Estava em casa, em Lisboa, o sol brilhava e a temperatura era amena. Era Abril. Daí a poucos dias faria 26 anos e, por norma, está sol no meu dia de anos. O teu pai tinha três anos e, tal como hoje, não fazia ideia do que se estava a passar. Mas não faz mal, eu fazia enquanto lhe ensinava o garfo à direita e a faca à esquerda. Morávamos no bairro social da Musgueira numa casa com um quarto, eu, o teu pai, o teu avô e o teu bisavô, não havia telefone mas tínhamos uma pia e chaminé, um luxo, imagina, para quem tivera de partir do Gavião à procura de melhor, mas nem por isso, ainda não, talvez melhor fosse ficar, não partir, não chegar, não morrer.

E se há muito esperava por esta madrugada, este dia inicial inteiro e limpo, não podia imaginar, ou sonhar, o que iria acontecer. Passei o dia todo colada ao rádio, de lágrimas nos olhos entre a esperança e a dúvida, com o coração apertado de tanta emoção.

À medida que os acontecimentos se desenrolavam, não podia deixar de rever a minha curta vida até então: os meus 40 colegas de turma (duas turmas separadas de rapazes e raparigas) que ao acabar a 4.ª classe não puderam continuar a estudar por falta de condições, tendo todos de trabalhar para comer, para viver, para sobreviver, nós e a família de cada um por inteiro, nunca menos de quatro irmãos e irmãs e um sem número de tios, tias e primos; a vida miserável na aldeia e a dependência total e absoluta dos favores do senhor padre e mais dois ou três senhores que ajudavam as pessoas no hospital, nas finanças, na câmara, porque ninguém sabia ler, os nossos pais não sabiam ler, os nossos avós também não, o teu bisavô também não; a fuga de novos e velhos a salto para França sob risco de uma bala ou a prisão, os mais novos a fugir à guerra colonial e à fome e as mães e as namoradas de joelhos, a desesperar em casa, a desesperar na terra, os mais velhos à procura de sustento para tantos filhos.

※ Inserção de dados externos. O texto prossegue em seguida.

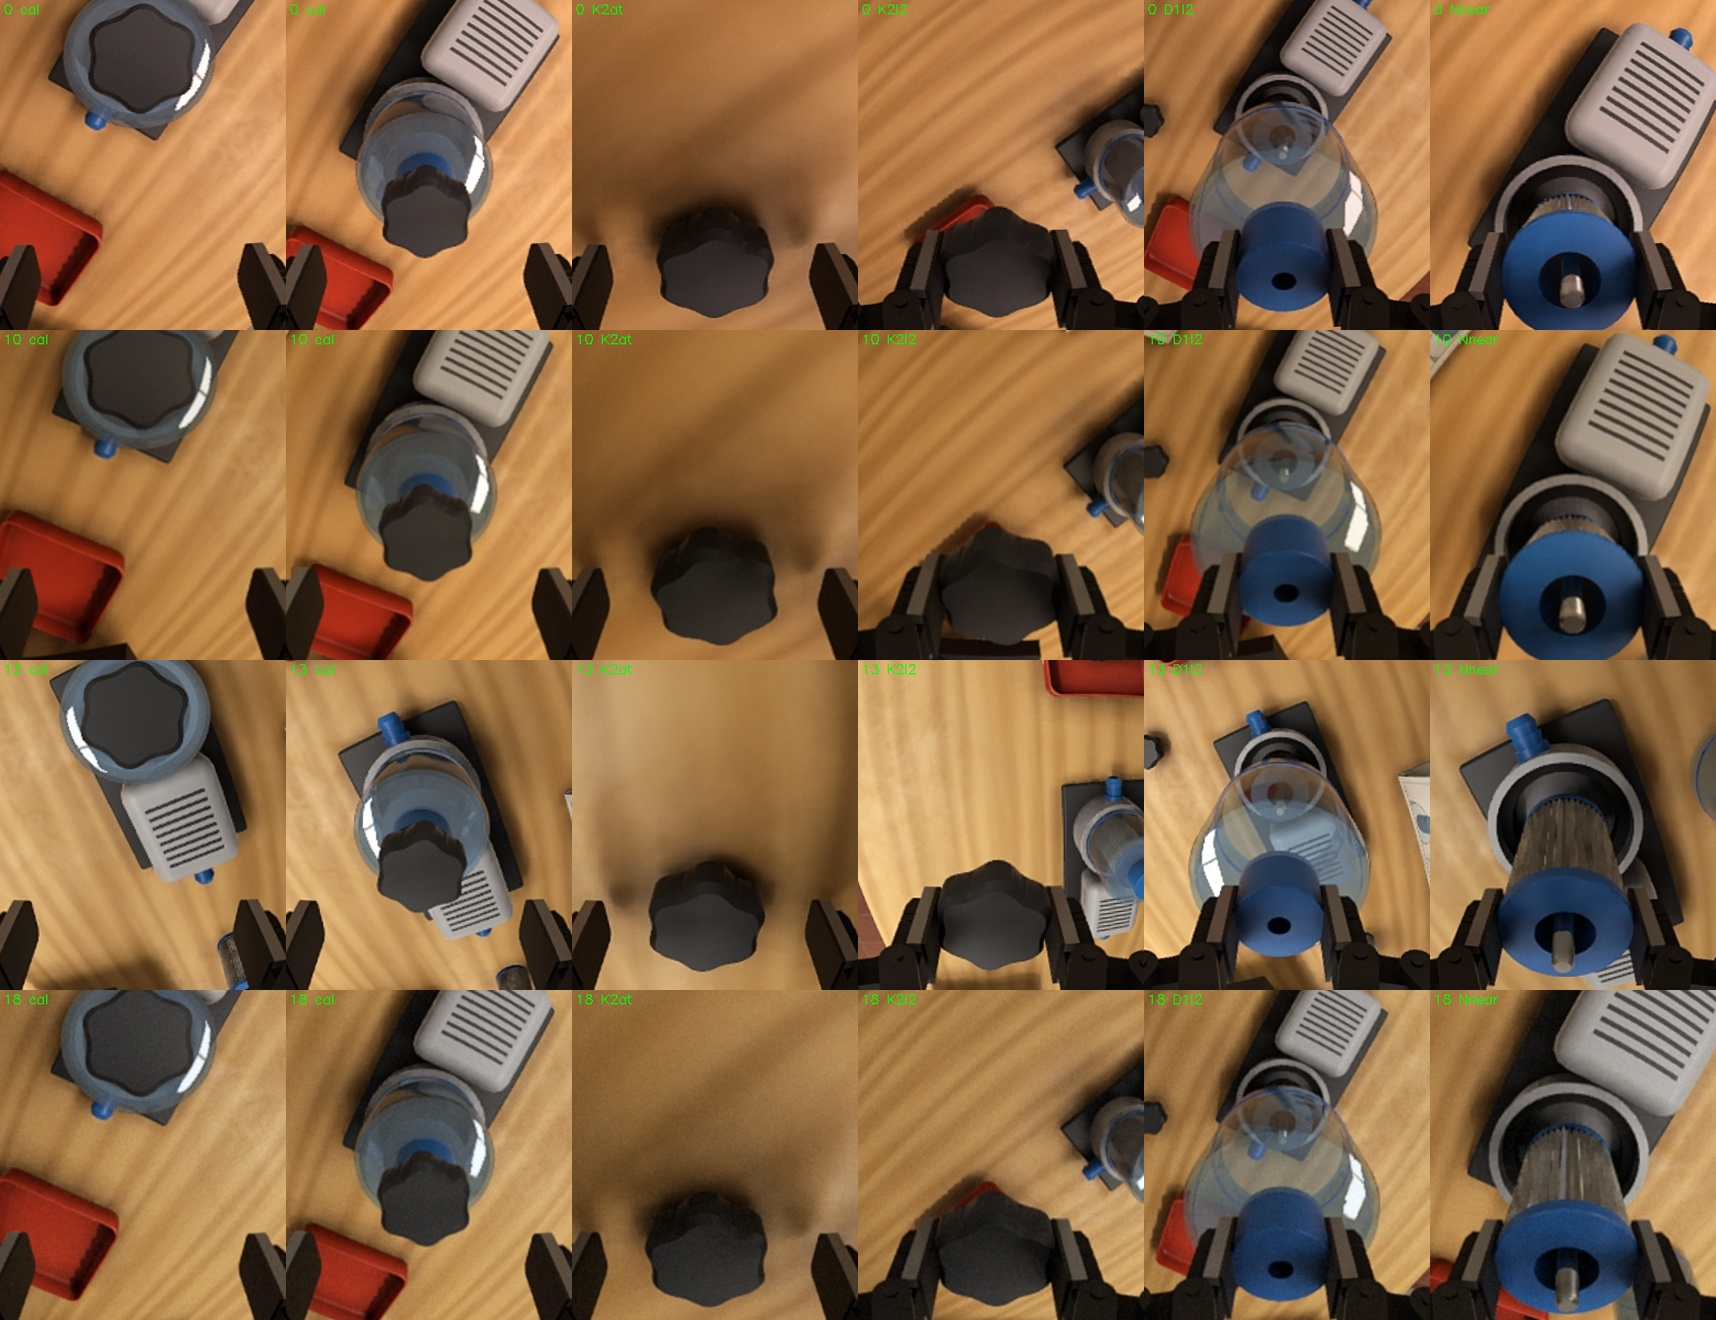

E porque as paredes tinham ouvidos, porque a PIDE tinha ouvidos e os vizinhos tinham ouvidos, o medo, o medo de falar, o medo de respirar, o medo de pensar, o medo de ouvir, sair, andar, beijar, comer, falar, ver, viver, acordar, dormir, sempre o medo de cabeça baixa na rua para quem passa, ou à hora do jantar à mesa dentro da própria casa, não vá um dedo apontar, não vá o dedo disparar.

Éramos presos como cães e sentimos todo o horror nas mãos, na boca, nos dentes, a cuspir os dentes à força dos murros de uma polícia sem critérios, só força, a brutalidade, repressão, o teu avô no Aljube, a cela de metro e meio, uma vida, a nossa, num metro e meio. No dia 25 de Abril não saí de casa, mas o teu bisavô saiu, de madrugada, para comprar frutas e hortaliças, e, emocionado, assistiu à movimentação das tropas na Praça do Comércio.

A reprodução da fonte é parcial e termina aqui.